Нина только теперь заметила, что нерешительно стоит на пороге. А дверь позади ее треплет ветер.
— Ну проходи, что ли. Все тепло в доме выстудишь, — ласково проворчала с пола женщина с нестарым еще лицом и совершенно седыми волосами, по-видимому, хозяйка дома.
Девочка потянула на себя дверную ручку, и злодей-ветер остался завывать снаружи, бросая от бессилия охапки снега в окна.
На душе сразу оттаял лед.
— Только места в избе нет, сама видишь, — продолжала все также по-доброму ворчать хозяйка. — Разве что на окошечке посидишь до утра.
Нина с радостью забралась на подоконник.
Ветер еще настойчивее кидался снегом в оледеневшие окна, но теперь завывания его не казались страшными.
В избе было светло от снега за окном. Лучины уже погасли. Храп наполнил избу. Но Нина боялась уснуть.
Мороз-мечтатель рисовал на стекле цветы и замки.
Сквозь волшебный белый город в окно заглядывала ночь.
Монотонное завывание вьюги убаюкивало, но страх не увидеться с братом был сильнее усталости.
Девочка прислушивалась к каждому звуку.
Наконец, когда тьма начала понемногу рассеиваться, Нина услышала скрип снега под полозьями.
Девочка осторожно спустилась с подоконника, прокралась между спящими к выходу и выбежала на улицу.
Глава 24
Обозы
Повозки с сеном понурым караваном тянулись к линии фронта. Горизонт время от время вспыхивал кровавым заревом. Вдали гремели взрывы.
Нина напряженно вглядывалась в лица обозников.
Впереди шли двое бородатых русских мужиков. За ними устало плелся немец с ружьем. Следом шел обозник с перевязанным лицом.
— Нинка! — радостно крикнул он голосом Толика.
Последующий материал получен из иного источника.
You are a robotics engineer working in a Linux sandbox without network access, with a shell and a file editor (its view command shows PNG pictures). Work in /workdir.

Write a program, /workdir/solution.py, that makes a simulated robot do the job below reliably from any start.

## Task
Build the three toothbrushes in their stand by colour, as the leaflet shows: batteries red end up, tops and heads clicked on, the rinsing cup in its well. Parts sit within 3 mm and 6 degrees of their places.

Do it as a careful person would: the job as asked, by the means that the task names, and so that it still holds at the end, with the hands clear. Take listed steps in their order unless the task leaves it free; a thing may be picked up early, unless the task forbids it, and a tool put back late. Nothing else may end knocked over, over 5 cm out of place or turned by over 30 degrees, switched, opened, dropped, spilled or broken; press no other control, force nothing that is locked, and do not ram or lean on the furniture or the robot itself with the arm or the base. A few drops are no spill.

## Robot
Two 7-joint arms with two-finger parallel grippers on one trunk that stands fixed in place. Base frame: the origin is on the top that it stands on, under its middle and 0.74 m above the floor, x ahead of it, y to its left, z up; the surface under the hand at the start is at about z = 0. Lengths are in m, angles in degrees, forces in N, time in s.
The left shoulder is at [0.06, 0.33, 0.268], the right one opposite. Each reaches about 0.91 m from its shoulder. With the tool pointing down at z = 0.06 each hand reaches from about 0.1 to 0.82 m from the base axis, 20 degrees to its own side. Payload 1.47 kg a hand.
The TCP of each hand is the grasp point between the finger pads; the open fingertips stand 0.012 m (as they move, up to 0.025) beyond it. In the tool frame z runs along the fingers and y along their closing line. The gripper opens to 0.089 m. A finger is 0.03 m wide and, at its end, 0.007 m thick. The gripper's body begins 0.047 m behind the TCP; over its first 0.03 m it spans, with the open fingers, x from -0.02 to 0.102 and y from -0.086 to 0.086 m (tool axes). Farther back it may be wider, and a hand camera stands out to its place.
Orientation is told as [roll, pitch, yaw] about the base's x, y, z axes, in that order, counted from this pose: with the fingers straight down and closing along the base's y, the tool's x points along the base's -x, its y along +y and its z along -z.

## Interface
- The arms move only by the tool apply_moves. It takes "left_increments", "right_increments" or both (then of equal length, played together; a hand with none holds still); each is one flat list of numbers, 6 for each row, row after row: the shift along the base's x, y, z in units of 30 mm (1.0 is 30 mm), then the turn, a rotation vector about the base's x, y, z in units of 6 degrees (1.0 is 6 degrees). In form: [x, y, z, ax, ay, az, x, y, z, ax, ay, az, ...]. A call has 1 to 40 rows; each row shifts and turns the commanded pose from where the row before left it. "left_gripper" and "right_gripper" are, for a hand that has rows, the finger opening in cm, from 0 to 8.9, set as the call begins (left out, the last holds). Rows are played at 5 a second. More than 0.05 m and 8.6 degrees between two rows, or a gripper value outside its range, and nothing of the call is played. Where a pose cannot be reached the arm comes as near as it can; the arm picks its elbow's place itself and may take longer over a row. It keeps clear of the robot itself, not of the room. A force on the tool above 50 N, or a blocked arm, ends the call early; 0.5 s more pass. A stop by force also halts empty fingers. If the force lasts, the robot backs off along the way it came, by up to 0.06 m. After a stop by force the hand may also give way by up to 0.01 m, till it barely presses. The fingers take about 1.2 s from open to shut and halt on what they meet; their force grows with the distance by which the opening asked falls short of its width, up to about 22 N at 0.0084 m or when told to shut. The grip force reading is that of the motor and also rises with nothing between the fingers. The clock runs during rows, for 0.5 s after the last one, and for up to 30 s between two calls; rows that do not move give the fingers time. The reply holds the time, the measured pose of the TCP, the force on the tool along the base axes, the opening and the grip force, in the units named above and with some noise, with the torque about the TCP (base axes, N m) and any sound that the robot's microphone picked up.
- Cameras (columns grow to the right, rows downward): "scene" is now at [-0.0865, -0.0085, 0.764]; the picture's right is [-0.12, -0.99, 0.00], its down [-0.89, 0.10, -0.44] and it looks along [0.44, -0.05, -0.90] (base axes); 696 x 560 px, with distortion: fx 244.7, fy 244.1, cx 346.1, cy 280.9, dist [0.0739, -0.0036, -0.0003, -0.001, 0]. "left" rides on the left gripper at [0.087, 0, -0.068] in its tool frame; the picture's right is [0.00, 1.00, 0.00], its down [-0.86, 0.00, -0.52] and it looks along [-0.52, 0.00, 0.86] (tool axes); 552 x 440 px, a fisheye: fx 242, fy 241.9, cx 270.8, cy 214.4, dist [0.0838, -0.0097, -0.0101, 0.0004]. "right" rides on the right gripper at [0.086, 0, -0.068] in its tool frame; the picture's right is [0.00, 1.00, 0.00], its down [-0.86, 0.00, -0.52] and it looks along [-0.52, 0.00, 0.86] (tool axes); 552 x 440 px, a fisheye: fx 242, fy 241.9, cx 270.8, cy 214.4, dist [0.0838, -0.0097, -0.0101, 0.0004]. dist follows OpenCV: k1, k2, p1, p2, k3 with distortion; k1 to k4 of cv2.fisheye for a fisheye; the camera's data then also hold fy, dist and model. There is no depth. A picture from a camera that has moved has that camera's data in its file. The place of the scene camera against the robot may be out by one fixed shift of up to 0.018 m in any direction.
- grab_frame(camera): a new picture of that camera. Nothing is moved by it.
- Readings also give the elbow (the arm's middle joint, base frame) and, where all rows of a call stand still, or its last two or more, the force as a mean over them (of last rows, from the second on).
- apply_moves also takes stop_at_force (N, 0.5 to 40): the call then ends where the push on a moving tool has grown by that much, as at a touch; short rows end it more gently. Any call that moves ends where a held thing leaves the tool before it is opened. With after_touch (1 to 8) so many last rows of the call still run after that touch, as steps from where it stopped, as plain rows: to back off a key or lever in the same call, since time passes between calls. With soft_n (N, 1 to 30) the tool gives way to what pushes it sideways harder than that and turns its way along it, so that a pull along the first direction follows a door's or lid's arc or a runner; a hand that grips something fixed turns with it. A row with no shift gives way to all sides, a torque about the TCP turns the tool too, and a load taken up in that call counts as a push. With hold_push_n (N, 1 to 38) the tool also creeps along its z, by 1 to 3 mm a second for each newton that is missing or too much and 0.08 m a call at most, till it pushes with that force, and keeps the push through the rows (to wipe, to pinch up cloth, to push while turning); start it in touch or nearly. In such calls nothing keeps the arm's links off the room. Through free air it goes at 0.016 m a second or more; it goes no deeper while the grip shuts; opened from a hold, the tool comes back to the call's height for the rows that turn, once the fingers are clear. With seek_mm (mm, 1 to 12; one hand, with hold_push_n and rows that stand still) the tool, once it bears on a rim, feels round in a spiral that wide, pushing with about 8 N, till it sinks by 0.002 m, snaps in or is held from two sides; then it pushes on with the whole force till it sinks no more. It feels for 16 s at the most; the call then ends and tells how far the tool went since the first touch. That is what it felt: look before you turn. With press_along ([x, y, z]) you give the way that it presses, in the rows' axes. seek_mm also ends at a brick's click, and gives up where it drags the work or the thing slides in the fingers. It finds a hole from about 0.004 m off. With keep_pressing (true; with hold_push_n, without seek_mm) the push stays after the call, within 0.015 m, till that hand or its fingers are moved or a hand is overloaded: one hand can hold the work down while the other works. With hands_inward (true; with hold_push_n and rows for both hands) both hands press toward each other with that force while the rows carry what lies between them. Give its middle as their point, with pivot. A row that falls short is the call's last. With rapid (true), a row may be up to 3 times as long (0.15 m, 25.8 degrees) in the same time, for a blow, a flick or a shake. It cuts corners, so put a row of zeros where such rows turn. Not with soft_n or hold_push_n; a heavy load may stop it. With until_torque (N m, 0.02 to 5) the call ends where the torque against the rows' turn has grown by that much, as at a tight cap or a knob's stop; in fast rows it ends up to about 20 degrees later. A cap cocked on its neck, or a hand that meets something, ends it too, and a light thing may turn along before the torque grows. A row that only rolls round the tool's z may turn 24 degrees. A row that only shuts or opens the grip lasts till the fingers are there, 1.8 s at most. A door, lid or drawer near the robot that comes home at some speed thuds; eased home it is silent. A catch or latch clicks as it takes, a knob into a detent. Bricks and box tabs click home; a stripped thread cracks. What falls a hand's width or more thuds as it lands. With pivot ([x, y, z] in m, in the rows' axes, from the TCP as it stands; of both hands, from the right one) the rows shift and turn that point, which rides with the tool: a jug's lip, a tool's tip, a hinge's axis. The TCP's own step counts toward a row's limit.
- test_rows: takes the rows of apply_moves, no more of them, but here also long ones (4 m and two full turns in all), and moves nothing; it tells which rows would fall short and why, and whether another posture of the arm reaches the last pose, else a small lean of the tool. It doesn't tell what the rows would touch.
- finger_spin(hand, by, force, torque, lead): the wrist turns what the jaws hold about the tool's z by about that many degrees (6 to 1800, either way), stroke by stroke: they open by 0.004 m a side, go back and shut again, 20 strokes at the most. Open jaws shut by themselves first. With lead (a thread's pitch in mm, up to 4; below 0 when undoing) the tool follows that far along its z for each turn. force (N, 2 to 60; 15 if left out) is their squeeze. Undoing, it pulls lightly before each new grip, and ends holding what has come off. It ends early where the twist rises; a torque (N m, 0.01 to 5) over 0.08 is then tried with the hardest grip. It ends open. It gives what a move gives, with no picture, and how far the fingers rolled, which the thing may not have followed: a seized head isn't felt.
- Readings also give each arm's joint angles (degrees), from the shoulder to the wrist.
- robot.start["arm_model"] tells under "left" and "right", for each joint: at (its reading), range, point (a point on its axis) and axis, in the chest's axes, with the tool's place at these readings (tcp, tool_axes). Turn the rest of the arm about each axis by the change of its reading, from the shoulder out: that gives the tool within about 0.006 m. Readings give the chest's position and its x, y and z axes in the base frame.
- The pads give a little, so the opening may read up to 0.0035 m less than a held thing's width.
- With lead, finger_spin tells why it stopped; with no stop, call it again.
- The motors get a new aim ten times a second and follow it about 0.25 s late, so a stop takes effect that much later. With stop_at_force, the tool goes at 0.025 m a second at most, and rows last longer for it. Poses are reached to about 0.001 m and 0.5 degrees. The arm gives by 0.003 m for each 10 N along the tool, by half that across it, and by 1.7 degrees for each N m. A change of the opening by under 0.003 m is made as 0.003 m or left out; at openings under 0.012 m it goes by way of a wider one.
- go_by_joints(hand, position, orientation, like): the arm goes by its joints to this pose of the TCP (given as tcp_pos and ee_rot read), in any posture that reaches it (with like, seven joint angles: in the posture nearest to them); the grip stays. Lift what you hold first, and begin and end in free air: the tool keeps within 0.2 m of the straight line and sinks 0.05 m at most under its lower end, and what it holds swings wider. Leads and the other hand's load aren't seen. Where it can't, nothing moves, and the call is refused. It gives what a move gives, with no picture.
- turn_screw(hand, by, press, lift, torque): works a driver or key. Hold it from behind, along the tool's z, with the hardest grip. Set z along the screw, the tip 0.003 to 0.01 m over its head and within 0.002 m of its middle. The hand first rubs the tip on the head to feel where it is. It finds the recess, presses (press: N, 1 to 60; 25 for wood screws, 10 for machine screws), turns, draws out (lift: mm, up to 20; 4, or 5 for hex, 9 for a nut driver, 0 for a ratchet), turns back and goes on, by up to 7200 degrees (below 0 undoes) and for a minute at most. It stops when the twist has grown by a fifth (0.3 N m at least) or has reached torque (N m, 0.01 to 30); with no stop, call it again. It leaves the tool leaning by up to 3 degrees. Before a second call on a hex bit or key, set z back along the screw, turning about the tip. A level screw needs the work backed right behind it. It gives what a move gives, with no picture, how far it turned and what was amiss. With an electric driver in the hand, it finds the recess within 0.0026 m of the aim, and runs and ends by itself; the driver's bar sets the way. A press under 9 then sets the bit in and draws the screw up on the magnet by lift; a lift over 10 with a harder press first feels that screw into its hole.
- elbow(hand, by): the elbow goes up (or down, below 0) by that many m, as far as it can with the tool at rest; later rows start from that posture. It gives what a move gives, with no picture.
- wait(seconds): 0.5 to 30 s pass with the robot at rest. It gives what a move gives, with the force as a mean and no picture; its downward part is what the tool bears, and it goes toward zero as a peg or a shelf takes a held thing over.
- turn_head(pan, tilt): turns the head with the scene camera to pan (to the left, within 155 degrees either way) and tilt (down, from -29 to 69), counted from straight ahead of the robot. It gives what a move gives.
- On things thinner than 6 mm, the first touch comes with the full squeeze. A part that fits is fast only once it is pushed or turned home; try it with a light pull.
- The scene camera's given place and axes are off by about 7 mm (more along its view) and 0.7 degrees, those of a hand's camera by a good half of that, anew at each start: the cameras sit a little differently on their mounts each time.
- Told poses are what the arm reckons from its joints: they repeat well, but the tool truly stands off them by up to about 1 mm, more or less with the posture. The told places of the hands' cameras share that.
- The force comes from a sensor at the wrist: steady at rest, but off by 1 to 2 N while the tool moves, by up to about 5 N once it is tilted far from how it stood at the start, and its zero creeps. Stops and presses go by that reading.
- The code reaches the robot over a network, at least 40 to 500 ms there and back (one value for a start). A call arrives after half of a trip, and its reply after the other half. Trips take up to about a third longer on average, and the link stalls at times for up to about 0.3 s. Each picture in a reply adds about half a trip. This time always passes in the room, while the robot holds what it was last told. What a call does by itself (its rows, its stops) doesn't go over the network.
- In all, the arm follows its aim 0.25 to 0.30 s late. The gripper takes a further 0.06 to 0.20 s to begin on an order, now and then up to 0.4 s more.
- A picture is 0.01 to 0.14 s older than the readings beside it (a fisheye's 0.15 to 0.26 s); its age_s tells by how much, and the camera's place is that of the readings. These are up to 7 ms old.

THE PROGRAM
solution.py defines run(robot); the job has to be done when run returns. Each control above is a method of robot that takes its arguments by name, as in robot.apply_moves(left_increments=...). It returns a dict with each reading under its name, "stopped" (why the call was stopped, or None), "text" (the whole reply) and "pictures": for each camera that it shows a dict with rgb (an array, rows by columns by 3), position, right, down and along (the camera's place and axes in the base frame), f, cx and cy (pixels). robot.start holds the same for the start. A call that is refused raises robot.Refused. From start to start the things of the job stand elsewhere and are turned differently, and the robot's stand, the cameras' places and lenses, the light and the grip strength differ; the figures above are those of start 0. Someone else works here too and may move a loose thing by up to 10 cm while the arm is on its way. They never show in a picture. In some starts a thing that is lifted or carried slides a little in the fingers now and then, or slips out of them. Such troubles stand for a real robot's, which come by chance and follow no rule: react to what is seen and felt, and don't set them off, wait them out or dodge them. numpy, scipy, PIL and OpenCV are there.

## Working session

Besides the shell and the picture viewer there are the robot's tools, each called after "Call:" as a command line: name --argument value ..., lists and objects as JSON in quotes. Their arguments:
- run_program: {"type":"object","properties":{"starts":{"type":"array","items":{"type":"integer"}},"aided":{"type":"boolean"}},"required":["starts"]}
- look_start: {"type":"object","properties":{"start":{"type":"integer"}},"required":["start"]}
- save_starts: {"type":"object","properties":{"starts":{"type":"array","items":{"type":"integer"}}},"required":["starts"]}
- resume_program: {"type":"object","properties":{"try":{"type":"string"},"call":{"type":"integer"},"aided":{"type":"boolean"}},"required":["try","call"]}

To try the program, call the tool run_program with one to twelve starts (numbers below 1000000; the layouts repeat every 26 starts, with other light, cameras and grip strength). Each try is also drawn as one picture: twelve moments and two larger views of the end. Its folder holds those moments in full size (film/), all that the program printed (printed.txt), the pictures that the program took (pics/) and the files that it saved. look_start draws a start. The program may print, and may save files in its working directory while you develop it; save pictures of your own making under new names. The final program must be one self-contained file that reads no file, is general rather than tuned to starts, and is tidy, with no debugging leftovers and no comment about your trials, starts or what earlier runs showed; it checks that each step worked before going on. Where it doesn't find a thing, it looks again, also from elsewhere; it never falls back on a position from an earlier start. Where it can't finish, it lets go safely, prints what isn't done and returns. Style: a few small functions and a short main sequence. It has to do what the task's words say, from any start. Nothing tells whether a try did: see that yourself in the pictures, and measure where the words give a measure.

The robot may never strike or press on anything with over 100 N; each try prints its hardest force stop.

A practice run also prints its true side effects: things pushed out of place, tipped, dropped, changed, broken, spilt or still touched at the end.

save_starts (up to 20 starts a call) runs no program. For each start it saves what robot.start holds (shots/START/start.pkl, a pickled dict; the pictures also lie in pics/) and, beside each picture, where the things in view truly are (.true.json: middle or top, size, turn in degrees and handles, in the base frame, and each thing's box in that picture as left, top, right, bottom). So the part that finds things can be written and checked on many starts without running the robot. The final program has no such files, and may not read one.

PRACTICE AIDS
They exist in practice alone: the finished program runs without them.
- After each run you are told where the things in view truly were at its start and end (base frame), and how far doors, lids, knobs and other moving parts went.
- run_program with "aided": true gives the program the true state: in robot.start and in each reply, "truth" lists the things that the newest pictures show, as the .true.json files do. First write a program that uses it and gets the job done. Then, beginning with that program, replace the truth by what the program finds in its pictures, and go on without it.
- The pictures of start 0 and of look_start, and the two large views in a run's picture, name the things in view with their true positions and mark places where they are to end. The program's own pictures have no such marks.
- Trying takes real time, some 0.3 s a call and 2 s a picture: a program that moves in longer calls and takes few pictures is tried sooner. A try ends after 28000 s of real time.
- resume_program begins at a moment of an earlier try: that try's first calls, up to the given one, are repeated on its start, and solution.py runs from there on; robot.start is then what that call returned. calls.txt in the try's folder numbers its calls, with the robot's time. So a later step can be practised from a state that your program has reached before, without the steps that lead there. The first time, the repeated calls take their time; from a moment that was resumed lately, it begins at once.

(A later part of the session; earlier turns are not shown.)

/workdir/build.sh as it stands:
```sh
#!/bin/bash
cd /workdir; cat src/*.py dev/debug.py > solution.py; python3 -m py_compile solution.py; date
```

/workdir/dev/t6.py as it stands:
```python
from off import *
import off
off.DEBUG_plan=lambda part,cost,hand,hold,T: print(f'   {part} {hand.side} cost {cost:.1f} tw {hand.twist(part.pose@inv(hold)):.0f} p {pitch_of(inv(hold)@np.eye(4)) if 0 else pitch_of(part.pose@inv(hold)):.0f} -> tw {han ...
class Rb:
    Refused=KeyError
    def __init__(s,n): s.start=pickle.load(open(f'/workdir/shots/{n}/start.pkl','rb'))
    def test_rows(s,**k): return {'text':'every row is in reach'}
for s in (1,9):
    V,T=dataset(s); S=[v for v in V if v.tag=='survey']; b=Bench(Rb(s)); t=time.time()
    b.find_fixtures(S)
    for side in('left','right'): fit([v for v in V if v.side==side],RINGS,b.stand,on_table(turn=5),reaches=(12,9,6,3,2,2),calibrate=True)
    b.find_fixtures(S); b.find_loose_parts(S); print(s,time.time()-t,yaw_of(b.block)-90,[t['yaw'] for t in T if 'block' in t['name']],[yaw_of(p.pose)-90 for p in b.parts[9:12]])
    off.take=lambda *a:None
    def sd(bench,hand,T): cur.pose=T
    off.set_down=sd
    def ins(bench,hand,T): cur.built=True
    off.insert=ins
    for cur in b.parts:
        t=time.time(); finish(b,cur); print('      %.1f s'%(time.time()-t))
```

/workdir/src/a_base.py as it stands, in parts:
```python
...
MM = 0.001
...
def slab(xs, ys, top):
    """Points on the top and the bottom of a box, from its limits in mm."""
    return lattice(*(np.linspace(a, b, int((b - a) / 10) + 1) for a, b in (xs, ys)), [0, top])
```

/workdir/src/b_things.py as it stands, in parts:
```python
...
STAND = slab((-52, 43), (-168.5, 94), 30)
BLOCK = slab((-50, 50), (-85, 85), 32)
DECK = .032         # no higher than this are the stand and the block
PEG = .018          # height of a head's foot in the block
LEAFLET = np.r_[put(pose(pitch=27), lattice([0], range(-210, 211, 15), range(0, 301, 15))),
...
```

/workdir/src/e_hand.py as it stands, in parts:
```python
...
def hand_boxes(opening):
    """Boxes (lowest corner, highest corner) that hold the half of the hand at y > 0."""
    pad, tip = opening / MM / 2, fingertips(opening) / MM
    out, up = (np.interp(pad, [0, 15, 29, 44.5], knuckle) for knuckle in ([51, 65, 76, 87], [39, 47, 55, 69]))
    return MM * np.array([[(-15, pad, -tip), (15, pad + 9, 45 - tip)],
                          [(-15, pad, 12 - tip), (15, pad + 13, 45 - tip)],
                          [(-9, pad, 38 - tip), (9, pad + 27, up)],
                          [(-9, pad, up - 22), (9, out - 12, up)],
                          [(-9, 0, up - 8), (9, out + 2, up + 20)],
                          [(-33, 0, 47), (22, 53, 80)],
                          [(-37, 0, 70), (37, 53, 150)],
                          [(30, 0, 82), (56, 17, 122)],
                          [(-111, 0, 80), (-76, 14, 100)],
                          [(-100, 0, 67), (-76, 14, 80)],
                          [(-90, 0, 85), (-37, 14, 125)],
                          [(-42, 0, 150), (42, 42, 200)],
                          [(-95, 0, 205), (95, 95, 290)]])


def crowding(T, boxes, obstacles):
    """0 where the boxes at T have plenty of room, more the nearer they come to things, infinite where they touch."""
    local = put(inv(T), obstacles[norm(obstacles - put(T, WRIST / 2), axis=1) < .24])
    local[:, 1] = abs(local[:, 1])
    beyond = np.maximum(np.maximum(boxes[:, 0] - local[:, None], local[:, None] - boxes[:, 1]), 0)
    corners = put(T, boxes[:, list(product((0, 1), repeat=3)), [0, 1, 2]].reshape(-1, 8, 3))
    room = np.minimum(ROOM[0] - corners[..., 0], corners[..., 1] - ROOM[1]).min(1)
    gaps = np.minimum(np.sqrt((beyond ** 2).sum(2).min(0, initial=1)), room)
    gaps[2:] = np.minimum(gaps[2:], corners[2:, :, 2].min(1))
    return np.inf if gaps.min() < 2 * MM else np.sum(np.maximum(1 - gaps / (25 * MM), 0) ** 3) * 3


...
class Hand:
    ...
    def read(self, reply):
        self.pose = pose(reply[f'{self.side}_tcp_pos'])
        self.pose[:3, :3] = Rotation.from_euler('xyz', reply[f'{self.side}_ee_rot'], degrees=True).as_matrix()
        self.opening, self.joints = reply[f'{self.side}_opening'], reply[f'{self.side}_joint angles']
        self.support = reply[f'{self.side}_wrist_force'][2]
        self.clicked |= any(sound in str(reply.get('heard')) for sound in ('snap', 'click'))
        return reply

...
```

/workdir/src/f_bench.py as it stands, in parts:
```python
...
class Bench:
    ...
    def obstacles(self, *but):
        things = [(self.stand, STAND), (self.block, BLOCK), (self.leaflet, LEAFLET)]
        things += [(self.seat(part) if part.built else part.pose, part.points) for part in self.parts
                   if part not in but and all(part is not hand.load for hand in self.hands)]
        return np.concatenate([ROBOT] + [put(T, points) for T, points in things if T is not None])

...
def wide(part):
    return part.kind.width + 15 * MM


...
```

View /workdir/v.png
Волна радости захлестнула Нину, и она бросилась на шею брату.
Он расцеловал сестренку в обе щеки. Обнял левой рукой. Правая была перевязана белой, запачкавшейся уже тканью.
Толик легко здоровой рукой подхватил сестренку, подсадил ее на повозку с сеном. Сквозь белую повязку на руке проступало пятнышко крови.
— Что с тобой? — забеспокоилась Нина.
— Пустяки! — Толик махнул рукой, словно отмахиваясь от беспокойства младшей сестренки, как от безобидной, но надоедливой мухи. — До свадьбы заживет!
— А как же немцы? — Нина опасливо покосилась на спину на человека с ружьем.